From Chapter One, Section 4 "Adversariality and Feminist Critics," pp. 7-8

     A concern about critical thinking and argument evaluation, as practiced by philosophers, is their adversarial nature. A prominent perception is that critical thinking is antagonistic, picky, and negative—that people are taught to defend and attack, to argue against opponents, to find strategies and tactics of argument, to buttress their own positions, to be sharp and engage in battles of the wits. There is a point to these criticisms, which have been stated by a number of feminist thinkers. Metaphors for argumentative practice are abundantly militaristic, as feminist analysts have pointed out and they seem all too readily to class differences in belief as battles of the wits. This being the case, one might be skeptical about the notion that through argument people could find common ground and a constructive response to conflict. It might be feared instead that arguing will be polarizing, antagonistic, and counter-productive. Some feminist critics have claimed that arguers seek mastery over others, attempting through their verbal facility and command of facts, to force others to change their minds.

     The negative adversariality which so often accompanies argument is indeed a matter for concern. It has to be acknowledged that many people, including many philosophers, do argue in an adversarial, closed-minded, and virtually hostile way—and that this style of argument is unlikely to be of value in informing political practice so as to carefully establish common ground and socially reasoned political judgments. Training in critical thinking is immensely valuable in making us sensitive to ambiguities, fallacies, hasty inferences, and problematic premises. But if our responses to others are primarily defensive and negative, serving only to protect our own beliefs from "attack," then their usefulness as tools for building reasonable common ground will be limited.

     We can respond to the adversariality issue in two stages. First of all it is crucial to note that in addition to the adversarial, even militaristic aspects of much argumentative practice, there are other aspects of argumentative practice expressive of respect for persons and other minds. To argue one’s point may seem closed-minded in implying that one is right and has to bring others around. But if we look more closely, we see something else in argument: the bringing forward of evidence and reasons in an effort to rationally persuade another person that the conclusion claim is acceptable. The other person is addressed as a rational being, as a person with beliefs and values of his own, as one who thinks and is capable of changing his beliefs on the basis of reasons and evidence. To present someone with an argument is to attend to his or her mind and thinking processes and to do so in a non-manipulative way. It is to honestly acknowledge differences of opinion and belief, not to skirt over them, hide them, or seek to avoid them by using slogans, loaded terminology, or visual imagery instead of argument. To present others with arguments is to show respect for them as autonomous thoughtful people.
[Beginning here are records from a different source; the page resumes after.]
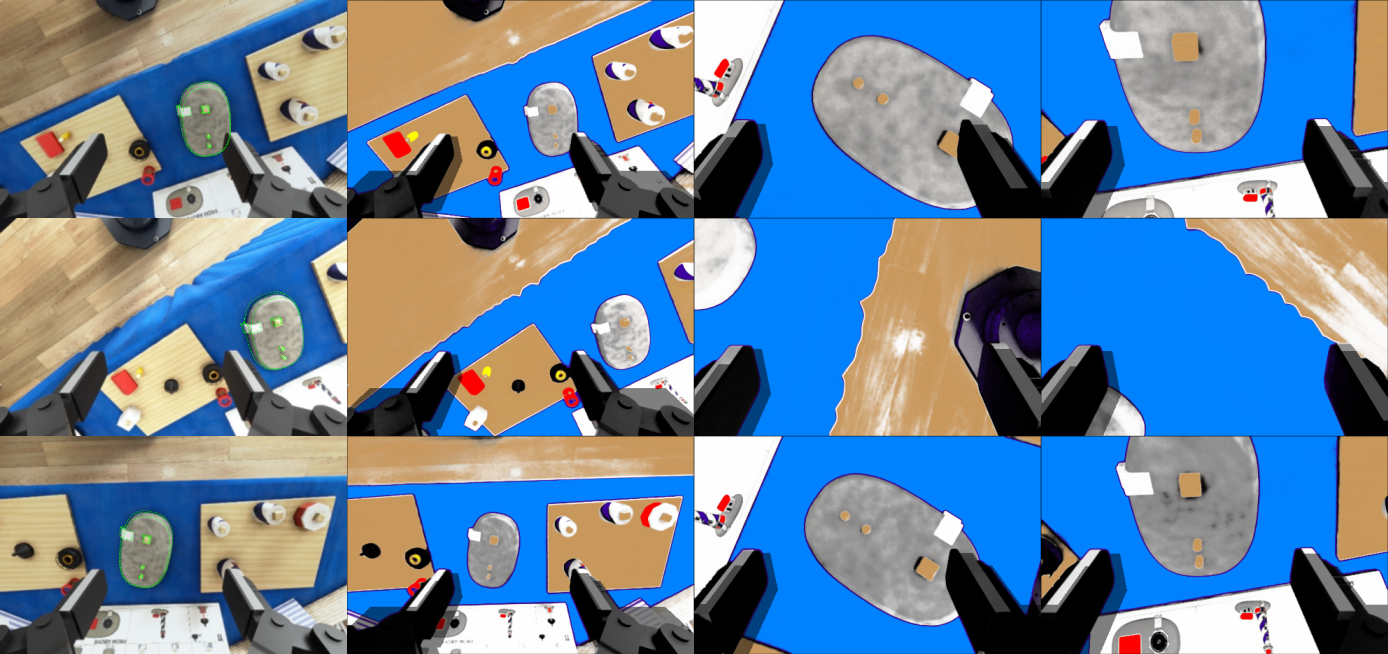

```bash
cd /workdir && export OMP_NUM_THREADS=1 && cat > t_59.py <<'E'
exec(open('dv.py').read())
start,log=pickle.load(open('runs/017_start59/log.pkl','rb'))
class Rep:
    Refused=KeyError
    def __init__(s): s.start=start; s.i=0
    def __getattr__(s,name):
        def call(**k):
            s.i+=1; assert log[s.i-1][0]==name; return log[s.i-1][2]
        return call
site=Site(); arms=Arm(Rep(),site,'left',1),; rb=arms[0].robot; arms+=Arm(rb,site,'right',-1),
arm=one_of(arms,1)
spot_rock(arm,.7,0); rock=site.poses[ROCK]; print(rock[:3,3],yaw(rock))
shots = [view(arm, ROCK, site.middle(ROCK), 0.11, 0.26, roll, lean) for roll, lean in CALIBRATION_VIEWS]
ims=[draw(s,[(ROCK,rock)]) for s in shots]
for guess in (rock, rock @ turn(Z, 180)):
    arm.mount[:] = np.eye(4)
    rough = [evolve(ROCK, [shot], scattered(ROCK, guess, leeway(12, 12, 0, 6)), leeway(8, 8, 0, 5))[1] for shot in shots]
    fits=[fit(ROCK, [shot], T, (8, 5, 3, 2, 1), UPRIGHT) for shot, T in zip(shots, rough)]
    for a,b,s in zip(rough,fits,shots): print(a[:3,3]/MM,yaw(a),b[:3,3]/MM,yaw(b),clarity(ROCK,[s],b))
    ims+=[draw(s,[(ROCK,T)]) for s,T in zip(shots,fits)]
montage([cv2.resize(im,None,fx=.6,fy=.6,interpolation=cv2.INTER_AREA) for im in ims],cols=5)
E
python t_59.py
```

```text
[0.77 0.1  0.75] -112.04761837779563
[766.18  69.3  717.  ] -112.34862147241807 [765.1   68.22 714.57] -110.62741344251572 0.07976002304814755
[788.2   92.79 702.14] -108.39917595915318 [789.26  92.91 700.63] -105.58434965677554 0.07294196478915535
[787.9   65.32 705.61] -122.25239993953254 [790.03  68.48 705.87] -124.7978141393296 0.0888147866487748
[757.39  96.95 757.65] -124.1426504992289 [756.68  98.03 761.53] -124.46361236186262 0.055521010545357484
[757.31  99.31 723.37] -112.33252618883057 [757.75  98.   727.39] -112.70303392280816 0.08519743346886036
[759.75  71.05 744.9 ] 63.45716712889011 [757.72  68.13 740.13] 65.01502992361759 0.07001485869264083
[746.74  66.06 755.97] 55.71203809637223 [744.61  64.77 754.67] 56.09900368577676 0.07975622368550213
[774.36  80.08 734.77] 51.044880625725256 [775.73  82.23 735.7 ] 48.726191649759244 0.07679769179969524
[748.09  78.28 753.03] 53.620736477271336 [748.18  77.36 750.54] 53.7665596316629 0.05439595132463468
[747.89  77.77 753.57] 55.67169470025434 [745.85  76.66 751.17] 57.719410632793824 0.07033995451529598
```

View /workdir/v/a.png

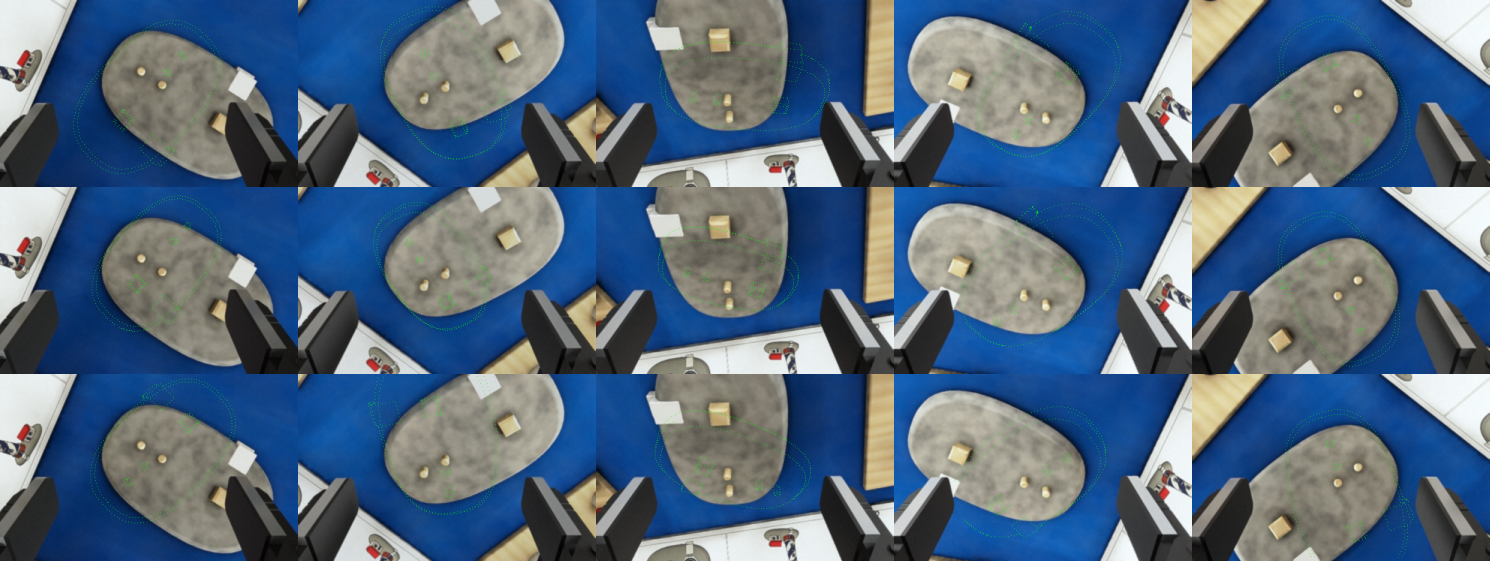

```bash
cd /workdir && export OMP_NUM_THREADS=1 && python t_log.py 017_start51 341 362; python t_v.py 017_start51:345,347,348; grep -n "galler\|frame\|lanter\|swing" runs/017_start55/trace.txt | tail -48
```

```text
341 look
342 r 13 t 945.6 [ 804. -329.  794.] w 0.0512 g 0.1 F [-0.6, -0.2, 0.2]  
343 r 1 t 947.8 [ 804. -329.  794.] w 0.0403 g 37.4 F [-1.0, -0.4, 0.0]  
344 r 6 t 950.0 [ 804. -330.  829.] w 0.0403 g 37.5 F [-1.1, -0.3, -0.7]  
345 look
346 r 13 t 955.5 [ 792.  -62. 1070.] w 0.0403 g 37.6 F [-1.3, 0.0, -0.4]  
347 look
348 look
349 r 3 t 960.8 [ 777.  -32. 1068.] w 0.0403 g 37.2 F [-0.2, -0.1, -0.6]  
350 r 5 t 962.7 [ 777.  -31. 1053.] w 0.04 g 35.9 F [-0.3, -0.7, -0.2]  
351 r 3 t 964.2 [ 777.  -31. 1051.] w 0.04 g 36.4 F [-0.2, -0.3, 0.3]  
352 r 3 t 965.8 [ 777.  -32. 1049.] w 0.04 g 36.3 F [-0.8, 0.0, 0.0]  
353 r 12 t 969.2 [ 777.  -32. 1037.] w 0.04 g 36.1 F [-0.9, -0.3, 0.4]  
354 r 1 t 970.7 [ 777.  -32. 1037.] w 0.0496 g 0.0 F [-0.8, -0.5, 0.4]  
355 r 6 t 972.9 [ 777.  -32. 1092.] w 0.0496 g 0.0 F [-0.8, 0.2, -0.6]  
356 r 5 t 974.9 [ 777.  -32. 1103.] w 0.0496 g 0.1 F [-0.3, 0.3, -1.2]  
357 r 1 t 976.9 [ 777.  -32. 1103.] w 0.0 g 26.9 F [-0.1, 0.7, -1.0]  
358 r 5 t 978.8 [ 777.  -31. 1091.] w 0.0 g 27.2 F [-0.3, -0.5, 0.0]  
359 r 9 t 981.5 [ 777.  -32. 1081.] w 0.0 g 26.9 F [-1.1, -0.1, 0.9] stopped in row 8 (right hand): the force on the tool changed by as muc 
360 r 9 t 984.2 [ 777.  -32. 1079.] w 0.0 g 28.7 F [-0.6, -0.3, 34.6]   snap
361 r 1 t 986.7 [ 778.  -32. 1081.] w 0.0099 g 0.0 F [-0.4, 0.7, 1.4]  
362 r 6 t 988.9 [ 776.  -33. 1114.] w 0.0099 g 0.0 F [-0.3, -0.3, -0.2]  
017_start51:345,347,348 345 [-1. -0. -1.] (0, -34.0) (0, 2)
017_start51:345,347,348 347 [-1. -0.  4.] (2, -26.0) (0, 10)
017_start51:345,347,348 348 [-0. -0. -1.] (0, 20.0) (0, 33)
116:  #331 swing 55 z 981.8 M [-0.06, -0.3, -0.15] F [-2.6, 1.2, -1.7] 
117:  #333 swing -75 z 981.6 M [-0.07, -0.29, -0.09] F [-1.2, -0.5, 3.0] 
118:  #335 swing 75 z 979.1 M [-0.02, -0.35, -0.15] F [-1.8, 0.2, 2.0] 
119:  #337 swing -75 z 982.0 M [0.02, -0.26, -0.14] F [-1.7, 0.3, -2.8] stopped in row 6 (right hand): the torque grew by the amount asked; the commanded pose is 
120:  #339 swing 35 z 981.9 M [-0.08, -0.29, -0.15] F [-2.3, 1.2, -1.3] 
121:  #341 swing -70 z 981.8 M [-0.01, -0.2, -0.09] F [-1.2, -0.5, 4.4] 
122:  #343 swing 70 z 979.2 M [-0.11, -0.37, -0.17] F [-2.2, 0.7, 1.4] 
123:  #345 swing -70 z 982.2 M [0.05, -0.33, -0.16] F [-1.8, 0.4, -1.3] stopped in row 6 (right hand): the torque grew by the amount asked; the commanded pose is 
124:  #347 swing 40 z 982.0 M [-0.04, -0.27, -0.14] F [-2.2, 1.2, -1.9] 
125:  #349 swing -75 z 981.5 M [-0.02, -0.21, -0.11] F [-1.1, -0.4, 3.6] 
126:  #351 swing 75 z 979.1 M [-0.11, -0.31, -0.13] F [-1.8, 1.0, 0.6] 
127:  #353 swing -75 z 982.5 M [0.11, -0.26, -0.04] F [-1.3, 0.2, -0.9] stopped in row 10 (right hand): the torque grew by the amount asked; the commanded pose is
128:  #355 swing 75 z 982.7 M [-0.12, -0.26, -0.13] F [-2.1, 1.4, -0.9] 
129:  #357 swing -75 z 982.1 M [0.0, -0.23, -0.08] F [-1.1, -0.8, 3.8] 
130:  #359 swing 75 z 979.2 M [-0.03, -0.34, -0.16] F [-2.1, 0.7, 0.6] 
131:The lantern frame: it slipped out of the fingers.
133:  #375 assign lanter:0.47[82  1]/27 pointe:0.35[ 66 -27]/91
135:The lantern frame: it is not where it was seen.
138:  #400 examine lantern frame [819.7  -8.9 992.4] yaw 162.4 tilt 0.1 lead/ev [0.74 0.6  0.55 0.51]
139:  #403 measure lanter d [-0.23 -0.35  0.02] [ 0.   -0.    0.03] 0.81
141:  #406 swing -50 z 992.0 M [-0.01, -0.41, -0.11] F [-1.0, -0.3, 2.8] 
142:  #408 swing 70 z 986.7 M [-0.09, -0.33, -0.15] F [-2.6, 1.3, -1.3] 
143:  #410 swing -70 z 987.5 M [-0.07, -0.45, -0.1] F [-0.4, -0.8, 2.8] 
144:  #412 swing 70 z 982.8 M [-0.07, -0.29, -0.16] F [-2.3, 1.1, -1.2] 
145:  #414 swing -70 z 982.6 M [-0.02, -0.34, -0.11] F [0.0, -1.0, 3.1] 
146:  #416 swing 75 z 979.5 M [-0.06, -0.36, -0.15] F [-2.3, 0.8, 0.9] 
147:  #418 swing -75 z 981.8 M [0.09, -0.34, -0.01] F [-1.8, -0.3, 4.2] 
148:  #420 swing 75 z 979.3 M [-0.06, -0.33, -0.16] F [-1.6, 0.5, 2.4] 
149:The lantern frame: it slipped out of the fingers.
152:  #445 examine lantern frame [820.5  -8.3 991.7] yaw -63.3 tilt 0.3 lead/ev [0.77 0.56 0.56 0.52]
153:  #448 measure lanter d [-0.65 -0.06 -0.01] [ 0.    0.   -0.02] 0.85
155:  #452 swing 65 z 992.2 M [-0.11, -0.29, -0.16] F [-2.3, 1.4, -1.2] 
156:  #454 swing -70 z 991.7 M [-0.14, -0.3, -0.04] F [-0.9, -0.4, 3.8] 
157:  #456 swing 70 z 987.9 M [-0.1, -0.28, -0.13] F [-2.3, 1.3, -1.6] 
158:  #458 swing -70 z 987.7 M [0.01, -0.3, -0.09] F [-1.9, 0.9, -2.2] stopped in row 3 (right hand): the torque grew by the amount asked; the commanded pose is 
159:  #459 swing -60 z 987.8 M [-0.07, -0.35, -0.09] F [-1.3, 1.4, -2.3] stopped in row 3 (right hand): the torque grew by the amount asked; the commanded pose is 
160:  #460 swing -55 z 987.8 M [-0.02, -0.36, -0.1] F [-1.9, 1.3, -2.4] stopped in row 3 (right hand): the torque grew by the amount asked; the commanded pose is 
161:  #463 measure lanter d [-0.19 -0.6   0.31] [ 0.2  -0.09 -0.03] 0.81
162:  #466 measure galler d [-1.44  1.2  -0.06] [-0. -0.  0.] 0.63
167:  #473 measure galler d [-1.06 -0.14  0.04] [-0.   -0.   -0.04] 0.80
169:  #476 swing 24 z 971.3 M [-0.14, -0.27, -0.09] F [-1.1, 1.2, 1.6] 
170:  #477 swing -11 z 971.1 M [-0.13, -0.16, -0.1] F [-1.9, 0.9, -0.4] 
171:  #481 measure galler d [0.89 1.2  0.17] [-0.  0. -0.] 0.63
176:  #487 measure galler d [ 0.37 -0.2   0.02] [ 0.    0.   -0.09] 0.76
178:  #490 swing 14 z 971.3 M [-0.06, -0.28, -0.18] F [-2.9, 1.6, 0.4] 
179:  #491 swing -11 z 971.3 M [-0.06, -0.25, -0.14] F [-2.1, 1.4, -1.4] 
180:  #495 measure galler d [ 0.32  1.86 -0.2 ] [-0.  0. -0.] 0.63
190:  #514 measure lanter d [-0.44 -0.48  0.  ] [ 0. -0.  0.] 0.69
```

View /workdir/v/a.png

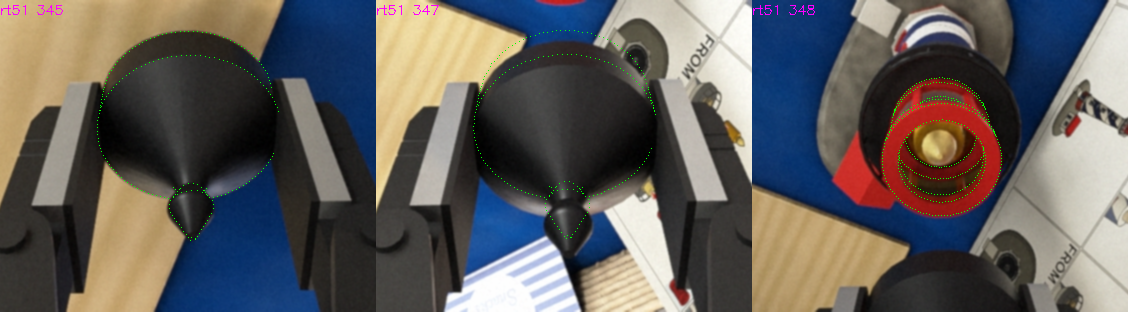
     Contrary to what some feminists have alleged, rational persuasion is not in essence coercive: the other party is always free to reject premises and conclusions. No argument or arguer will force anyone to change her mind. She will change her mind, if at all, because she is convinced or persuaded. Disagreement is openly and honestly acknowledged and respectfully attended to. Thus the attempt to persuade by argument is not manipulative in nature. To present others (and, on occasions, ourselves) with arguments is to invite reflection and provide some of the material for it. When arguments are put forward in a polite, non-hostile way, in reasonable tones and without epithets and insults, back-and-forth, argument need not be confrontational and aggressive. We can argue for a claim without arguing against a person. There are non-adversarial aspects of argument. And there are non-adversarial metaphors for argument—arguments may help us build a case, explore a topic, or think through a problem. Evaluating arguments may lead us to change our own minds; a critical analysis of someone else’s case is not, by definition, a negative one.